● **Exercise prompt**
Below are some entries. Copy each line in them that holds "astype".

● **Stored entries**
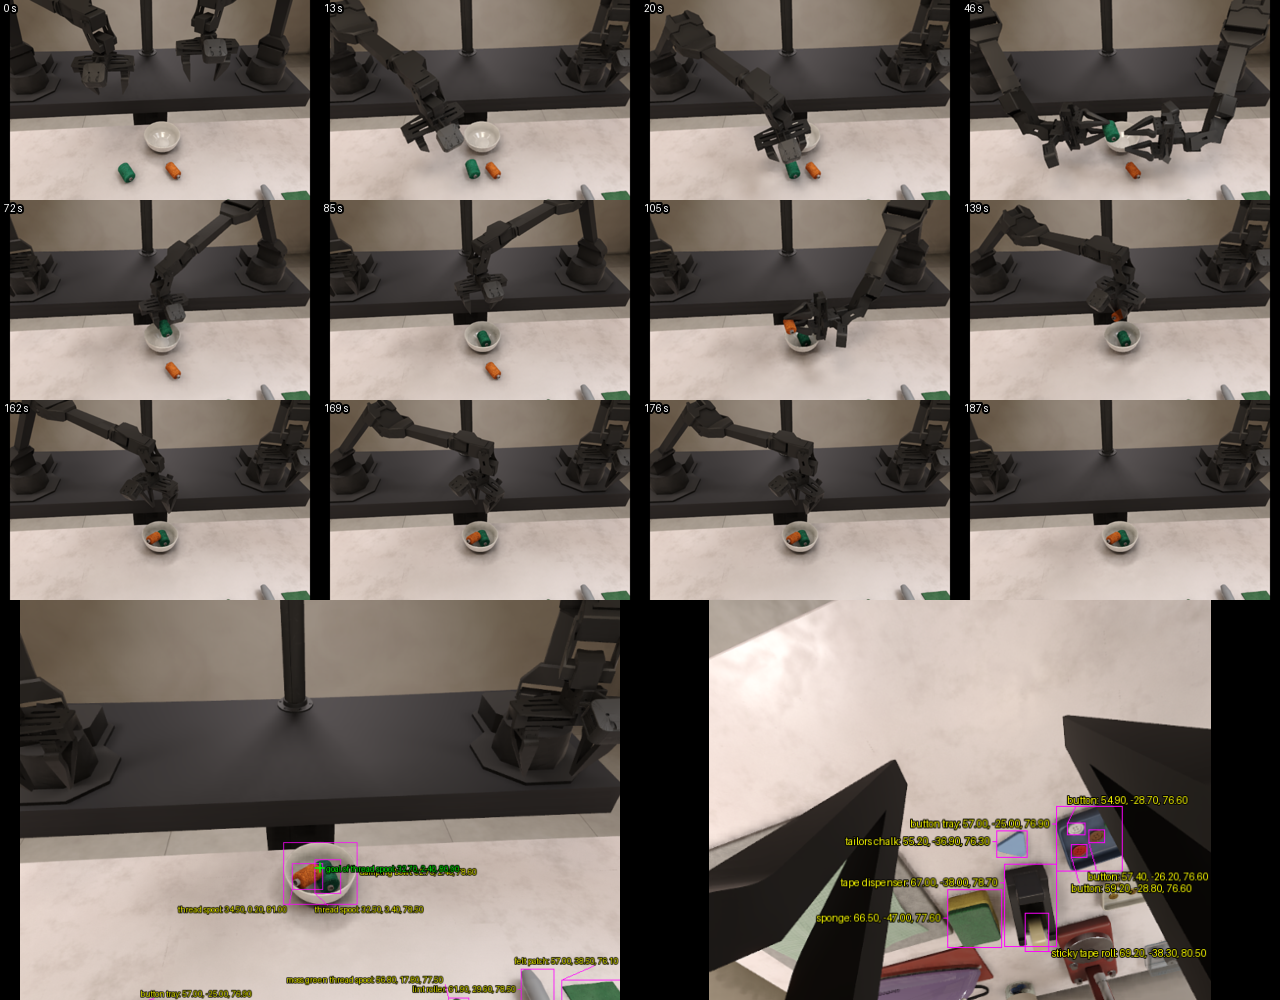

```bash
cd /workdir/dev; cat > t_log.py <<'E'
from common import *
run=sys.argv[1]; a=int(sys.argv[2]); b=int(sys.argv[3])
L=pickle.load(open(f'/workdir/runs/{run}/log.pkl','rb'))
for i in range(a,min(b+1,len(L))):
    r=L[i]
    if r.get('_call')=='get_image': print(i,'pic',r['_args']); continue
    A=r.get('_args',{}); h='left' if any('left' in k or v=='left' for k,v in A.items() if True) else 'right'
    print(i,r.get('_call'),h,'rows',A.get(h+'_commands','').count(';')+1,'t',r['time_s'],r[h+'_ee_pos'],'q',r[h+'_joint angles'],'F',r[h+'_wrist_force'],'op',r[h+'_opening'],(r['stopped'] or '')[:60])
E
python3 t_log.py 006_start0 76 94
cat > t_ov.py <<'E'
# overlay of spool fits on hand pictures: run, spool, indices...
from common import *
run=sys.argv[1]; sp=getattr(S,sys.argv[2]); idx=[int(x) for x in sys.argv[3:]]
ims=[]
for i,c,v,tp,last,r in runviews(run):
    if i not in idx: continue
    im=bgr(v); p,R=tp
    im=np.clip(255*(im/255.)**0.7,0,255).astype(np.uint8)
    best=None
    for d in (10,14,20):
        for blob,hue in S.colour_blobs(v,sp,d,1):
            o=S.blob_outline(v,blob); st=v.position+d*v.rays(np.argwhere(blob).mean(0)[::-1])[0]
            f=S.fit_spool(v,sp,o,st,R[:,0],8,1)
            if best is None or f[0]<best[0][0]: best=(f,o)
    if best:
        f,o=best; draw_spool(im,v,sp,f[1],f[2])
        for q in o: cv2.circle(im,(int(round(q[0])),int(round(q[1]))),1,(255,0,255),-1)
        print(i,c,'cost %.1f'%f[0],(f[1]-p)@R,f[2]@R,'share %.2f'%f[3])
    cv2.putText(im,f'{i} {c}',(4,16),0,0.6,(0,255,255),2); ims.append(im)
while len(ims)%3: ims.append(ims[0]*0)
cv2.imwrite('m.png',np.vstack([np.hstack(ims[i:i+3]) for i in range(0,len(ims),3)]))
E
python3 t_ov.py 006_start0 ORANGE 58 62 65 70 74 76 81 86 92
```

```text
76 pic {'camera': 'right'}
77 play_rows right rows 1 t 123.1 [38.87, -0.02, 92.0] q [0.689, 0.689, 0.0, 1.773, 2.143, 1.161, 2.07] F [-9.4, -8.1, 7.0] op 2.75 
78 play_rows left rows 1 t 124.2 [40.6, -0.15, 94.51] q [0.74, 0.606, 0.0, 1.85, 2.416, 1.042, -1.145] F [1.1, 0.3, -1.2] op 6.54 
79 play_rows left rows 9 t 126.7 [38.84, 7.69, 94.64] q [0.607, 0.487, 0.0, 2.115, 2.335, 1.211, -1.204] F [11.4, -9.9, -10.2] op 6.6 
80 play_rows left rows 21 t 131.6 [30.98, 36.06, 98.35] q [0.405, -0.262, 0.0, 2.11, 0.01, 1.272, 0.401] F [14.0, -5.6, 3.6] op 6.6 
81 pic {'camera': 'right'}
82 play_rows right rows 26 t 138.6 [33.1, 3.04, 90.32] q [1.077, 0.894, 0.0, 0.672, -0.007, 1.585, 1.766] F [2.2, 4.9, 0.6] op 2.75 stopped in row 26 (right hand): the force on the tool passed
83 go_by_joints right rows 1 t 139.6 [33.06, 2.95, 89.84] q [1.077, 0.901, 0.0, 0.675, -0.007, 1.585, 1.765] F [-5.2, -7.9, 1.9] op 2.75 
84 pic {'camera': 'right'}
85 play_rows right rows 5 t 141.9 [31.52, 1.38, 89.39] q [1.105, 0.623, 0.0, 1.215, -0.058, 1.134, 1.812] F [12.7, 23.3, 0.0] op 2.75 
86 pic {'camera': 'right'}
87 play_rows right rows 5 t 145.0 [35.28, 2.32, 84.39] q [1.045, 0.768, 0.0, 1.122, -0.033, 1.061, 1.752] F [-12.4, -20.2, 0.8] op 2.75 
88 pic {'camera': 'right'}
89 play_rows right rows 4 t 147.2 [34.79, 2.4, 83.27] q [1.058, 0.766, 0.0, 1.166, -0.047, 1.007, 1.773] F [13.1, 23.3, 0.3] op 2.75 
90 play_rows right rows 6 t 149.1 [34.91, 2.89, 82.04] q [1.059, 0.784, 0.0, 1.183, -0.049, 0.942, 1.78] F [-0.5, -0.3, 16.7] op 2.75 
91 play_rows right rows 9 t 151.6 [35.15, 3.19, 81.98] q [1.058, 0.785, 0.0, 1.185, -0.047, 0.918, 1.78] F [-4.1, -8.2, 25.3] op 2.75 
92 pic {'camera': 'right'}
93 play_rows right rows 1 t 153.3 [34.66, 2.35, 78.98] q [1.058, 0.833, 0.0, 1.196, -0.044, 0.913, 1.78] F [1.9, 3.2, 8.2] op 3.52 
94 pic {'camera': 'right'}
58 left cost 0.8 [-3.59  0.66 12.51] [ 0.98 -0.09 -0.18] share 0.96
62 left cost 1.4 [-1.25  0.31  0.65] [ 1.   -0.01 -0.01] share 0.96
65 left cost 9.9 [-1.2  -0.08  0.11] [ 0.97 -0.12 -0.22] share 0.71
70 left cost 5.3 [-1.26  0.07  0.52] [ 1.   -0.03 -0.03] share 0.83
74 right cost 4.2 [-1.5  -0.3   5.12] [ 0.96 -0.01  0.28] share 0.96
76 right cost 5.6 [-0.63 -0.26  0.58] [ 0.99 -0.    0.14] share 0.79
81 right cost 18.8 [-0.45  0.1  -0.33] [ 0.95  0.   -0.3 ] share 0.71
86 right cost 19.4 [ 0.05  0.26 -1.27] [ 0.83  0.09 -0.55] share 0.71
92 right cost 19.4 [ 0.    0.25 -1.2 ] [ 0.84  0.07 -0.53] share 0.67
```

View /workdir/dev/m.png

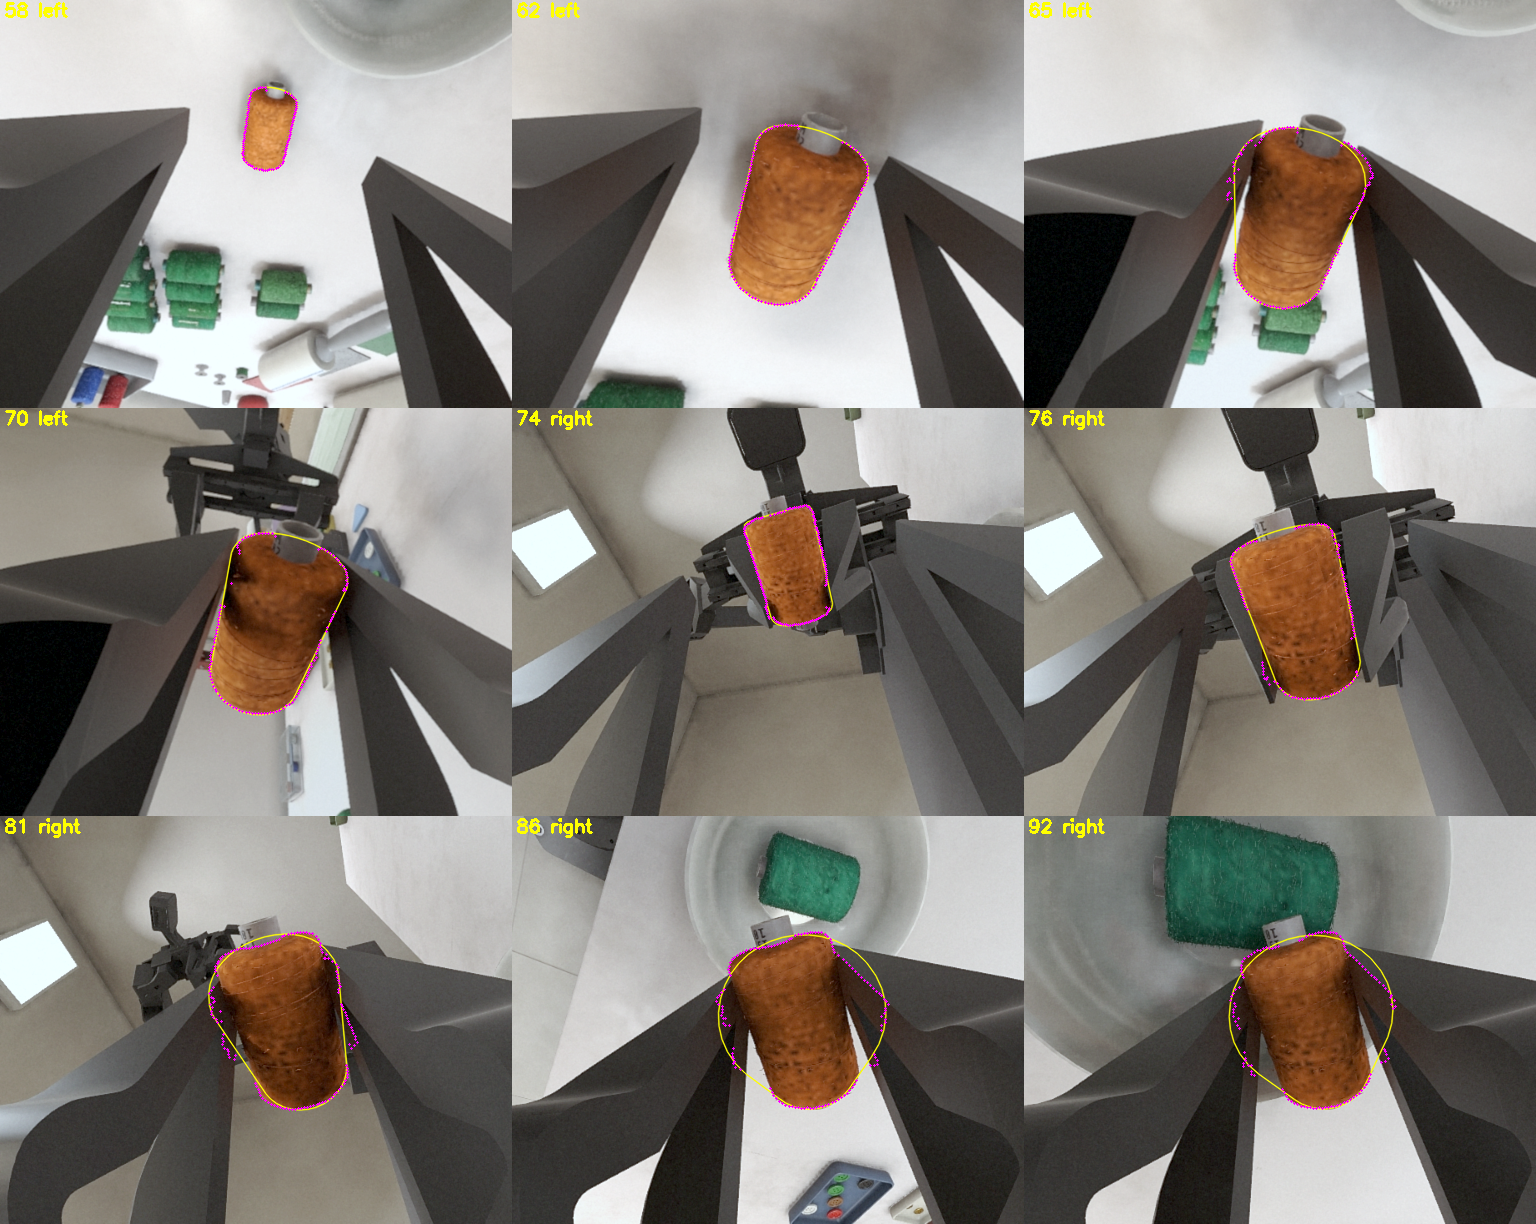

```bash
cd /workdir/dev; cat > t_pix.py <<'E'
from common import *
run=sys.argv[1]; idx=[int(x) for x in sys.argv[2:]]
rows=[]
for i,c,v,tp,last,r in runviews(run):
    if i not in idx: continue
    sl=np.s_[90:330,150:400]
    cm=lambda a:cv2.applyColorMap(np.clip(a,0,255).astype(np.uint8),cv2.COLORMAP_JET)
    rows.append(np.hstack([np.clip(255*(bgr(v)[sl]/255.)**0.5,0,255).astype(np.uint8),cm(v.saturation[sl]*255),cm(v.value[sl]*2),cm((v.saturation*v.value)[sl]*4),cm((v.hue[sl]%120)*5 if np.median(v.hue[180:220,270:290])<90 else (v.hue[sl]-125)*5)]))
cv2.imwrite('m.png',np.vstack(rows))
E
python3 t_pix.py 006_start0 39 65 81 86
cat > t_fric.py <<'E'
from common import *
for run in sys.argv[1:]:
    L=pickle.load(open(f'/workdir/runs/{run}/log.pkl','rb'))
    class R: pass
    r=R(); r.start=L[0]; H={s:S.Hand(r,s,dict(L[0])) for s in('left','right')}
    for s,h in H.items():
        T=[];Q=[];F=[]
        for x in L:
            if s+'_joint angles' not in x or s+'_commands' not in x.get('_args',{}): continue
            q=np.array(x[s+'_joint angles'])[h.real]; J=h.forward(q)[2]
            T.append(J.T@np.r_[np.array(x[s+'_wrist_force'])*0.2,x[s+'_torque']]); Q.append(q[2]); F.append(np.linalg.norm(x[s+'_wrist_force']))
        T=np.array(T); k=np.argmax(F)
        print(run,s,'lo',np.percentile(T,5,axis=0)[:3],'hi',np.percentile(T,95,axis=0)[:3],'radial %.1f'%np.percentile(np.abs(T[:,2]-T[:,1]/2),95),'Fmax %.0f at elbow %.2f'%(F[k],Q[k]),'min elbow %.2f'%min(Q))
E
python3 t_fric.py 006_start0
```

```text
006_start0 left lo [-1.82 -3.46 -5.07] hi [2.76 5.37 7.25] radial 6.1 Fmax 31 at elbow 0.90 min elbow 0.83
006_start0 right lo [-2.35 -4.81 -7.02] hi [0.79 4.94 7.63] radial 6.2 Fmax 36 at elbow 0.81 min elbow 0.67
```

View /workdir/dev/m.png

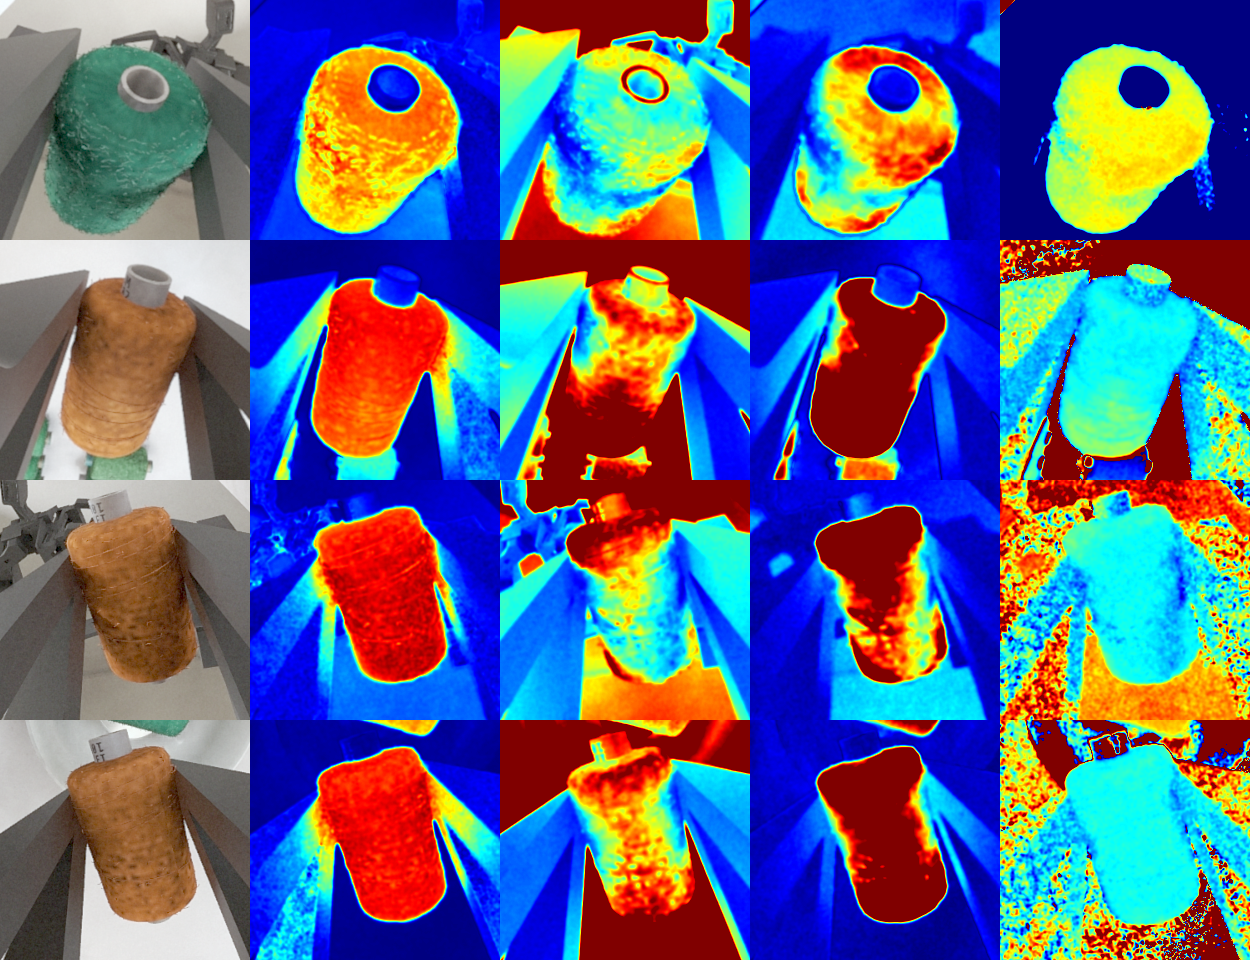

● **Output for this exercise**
    im=np.clip(255*(im/255.)**0.7,0,255).astype(np.uint8)
    cm=lambda a:cv2.applyColorMap(np.clip(a,0,255).astype(np.uint8),cv2.COLORMAP_JET)
    rows.append(np.hstack([np.clip(255*(bgr(v)[sl]/255.)**0.5,0,255).astype(np.uint8),cm(v.saturation[sl]*255),cm(v.value[sl]*2),cm((v.saturation*v.value)[sl]*4),cm((v.hue[sl]%120)*5 if np.median(v.hue[180:220,270:290])<90 else (v.hue[sl]-125)*5)]))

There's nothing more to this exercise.